At 9:30 am everyone has to retire to their tiny,
bare-bones rooms for a half hour while a couple of
nurses push a cart down the length of the hallway
dispensing medications. Then everyone wanders around
for a while between meals, depemdimg on how assiduosly
the staff badgers us into participating in one of
their unfocused, chaotic groups. They put us to bed by
10 pm, except on weekends, when its 12 midnight.
(Because everyones so medicated not many people make
it that late.)

This morning. I put my swollen leg up on some pillows
and stared at the blank ceiling. When I leaned my head
back, the sun bloomed through the grating on my upside
down window and I thought about the fresh air and the
bright blue sky that surrounded me over five weeks ago
when I hung out the window, ready to drop.

Rabdy and David are looking out the window now,
talking about the boats on the river and the apartment
complexes that lie alongside us. The guys in the day room
transfixed by the women dancing the Soul
Train– even Babu, the staffer monitoring us, exclaims
Thats my music! A dishevelled weekend psychiatrist
sits down next to me, asks a few perfuntory questions,

Levine shouts angrily about people using the phone too
much. Were all waiting for the Saturday coffee break
that comes at 3:15.

More to come,

Letters From Lem 3

Filed under: Letters From Lem — Twin A @ 1:48 pm


Levine was pissed off today. Levine is a shambling Rasta warrior with bright black eyes and a giant mass of grey unwashed hair that sort of floats and bounces as he shuffles down 20 east’s hallway, ducking into rooms as he goes. Levine’s rampage began at the front window that the staffers hide behind. the front window is like a cashier’s window, only with a cardboard and construction paper display about “COMMONLY USED MEDICATIONS” instead of a price list. He started cussing out everyone in sight, telling one staffer to “go back to Africa.” Later, he dominated the morning Community Meeting, where the doctors and staffers sit in a row and talk down to the patients, yelling that he was going to drag 20 East’s night staff into Criminal Court, Federal Court, Supreme Court, whatever it takes.”

By the time he cried “scavengers! I don’t eat scavengers.” at lunch, most of us had stopped listening. (I guess he was objecting to schrimp and pork, which wasn’t anywhere to be found in our lunch. Just the usual chicken, bland vegetables, individual plastic-wrapped slice of bread, half-full lukewarm styrofoam cup of coffee, and a cup of dessert.

Mealtimes are alive with yelling, anyway - not necessarily angry yelling although this is added to the mix, but a bustling commodities trading floor: “Coffee for cranberry?” “Eggs, who wants eggs?” “Can I get sugar?” “Who wants soup for pudding?” “Sweet and low! Swee and Low!” The one thing no one can get rid of at any price are the tiny plastic cups of cold orzo salad — they’re awful.

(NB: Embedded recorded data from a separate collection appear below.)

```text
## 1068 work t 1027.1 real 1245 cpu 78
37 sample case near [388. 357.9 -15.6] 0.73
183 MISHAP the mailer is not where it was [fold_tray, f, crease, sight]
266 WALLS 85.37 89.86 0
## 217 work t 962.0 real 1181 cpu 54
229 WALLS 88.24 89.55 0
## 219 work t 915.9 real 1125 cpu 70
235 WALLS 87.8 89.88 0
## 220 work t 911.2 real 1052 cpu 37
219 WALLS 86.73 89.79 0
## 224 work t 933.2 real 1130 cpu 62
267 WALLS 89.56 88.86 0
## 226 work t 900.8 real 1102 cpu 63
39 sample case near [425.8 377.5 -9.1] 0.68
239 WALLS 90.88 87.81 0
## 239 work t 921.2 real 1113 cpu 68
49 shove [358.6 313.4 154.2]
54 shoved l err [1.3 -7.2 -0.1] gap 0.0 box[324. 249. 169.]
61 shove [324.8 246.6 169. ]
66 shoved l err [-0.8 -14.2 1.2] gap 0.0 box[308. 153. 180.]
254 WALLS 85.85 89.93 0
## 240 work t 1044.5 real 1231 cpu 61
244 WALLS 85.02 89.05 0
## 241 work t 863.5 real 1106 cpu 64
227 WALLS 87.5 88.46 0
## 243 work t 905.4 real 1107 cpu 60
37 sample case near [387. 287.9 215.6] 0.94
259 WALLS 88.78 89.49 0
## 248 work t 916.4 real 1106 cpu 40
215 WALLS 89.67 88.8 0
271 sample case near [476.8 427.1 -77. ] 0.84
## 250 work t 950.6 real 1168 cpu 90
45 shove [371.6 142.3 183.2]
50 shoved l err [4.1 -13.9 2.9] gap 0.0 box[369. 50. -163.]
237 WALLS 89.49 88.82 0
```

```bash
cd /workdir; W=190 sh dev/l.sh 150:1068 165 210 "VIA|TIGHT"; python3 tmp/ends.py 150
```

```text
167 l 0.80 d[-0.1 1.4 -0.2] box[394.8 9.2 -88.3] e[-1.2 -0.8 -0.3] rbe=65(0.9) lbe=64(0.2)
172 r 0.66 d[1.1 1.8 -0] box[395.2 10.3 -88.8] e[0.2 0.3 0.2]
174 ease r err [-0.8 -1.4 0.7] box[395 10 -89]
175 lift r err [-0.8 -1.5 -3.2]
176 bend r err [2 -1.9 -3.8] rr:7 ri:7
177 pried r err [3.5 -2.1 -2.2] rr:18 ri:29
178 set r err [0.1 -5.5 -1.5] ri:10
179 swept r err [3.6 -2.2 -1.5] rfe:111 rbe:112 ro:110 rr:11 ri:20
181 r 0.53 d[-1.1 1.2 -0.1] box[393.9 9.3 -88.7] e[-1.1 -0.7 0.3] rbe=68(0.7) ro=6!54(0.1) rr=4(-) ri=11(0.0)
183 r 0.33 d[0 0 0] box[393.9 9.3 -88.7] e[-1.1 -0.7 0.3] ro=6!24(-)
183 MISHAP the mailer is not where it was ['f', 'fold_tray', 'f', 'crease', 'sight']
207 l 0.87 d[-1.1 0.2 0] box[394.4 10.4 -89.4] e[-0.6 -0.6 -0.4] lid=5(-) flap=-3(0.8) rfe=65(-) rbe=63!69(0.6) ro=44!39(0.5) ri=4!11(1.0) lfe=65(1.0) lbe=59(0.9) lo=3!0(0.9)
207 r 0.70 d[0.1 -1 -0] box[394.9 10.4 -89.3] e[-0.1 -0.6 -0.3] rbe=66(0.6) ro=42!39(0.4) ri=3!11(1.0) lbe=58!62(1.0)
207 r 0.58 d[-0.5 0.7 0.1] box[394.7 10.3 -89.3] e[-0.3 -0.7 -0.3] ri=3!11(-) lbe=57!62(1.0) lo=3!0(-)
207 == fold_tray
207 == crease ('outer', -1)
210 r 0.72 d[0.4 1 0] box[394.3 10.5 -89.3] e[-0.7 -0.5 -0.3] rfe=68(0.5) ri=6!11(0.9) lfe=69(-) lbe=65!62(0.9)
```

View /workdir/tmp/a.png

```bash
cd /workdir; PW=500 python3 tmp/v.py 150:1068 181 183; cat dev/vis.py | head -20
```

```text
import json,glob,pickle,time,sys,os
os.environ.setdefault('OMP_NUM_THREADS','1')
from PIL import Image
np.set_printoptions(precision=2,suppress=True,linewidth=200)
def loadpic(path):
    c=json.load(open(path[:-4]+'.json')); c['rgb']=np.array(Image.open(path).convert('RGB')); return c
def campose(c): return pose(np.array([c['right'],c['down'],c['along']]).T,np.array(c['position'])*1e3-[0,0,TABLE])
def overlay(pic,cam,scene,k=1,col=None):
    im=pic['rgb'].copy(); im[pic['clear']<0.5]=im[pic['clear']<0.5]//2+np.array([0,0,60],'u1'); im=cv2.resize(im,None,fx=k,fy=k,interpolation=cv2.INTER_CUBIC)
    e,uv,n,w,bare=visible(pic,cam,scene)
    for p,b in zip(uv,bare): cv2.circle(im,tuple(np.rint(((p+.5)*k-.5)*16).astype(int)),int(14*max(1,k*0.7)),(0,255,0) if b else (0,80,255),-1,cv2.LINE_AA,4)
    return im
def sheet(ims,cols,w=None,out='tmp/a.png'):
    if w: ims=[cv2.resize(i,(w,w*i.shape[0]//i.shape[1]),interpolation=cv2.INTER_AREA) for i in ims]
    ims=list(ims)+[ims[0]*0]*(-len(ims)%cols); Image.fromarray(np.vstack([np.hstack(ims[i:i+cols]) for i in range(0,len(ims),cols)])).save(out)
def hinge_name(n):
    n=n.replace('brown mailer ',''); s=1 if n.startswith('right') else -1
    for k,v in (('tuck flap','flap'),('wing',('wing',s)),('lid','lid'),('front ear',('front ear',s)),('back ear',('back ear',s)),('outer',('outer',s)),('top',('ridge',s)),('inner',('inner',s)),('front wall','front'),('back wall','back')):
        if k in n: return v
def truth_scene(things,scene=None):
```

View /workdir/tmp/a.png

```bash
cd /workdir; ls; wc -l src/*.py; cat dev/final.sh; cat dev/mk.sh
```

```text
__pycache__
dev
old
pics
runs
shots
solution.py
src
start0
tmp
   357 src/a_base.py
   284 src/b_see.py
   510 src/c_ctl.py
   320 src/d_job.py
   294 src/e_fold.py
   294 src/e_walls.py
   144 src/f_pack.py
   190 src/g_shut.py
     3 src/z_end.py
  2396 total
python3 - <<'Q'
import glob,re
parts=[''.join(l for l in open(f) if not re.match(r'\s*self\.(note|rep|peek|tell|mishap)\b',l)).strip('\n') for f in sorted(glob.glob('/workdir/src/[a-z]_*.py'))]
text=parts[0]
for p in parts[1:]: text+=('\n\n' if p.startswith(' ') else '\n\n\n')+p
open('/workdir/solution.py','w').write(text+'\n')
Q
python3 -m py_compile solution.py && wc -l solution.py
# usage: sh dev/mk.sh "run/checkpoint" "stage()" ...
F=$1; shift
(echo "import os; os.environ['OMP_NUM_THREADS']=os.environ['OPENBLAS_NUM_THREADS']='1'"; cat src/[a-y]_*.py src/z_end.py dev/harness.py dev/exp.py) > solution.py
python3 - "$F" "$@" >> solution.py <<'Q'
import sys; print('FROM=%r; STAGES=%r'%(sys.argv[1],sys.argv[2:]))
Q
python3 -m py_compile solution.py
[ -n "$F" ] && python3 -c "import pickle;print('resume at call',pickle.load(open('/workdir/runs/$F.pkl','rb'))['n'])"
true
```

Levine’s ability to sustain his anger morning, noon and night is admirable, if ultimately irritating. In the Hollywood adaptation of Bellevue Hospital, 20 East, Levine would be cast as a fold hero, liberating the patients with his passionate monologues. Perhaps that’s how he sees himself. Personally, I’m content to take my depokote, let people throw eggs and cereal packets over my head, and stay quiet until the let me out of this joint.